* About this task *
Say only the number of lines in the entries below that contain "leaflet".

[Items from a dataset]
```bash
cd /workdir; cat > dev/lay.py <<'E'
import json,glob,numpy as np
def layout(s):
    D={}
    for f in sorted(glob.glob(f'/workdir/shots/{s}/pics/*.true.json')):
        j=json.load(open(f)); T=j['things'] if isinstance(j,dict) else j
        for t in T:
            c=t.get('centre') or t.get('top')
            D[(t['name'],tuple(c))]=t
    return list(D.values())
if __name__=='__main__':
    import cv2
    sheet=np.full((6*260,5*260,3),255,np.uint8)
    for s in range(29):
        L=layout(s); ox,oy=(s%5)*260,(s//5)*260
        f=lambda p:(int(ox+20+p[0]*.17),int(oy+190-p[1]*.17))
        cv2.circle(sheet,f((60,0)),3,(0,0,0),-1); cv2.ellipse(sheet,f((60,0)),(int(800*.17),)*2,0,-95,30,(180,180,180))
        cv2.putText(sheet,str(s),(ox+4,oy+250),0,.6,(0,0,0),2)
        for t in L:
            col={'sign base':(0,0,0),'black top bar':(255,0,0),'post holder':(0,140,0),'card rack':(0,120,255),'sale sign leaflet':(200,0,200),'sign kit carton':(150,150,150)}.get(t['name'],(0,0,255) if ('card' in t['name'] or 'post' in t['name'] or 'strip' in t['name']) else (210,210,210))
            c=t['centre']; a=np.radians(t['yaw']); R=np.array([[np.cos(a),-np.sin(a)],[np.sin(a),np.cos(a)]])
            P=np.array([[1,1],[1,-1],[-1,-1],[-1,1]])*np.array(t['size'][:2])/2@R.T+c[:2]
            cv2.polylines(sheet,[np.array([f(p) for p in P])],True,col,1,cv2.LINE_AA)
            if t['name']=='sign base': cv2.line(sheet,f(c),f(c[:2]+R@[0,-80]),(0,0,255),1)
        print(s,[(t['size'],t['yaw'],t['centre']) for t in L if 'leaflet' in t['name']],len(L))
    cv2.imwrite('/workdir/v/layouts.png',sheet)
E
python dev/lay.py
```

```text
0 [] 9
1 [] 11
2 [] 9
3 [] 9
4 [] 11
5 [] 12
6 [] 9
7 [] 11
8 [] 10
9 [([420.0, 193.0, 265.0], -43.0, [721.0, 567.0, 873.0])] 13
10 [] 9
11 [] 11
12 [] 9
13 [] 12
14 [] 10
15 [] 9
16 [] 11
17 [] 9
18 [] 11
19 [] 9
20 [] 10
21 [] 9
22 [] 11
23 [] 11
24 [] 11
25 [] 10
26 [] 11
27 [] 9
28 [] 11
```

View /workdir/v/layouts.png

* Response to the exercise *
2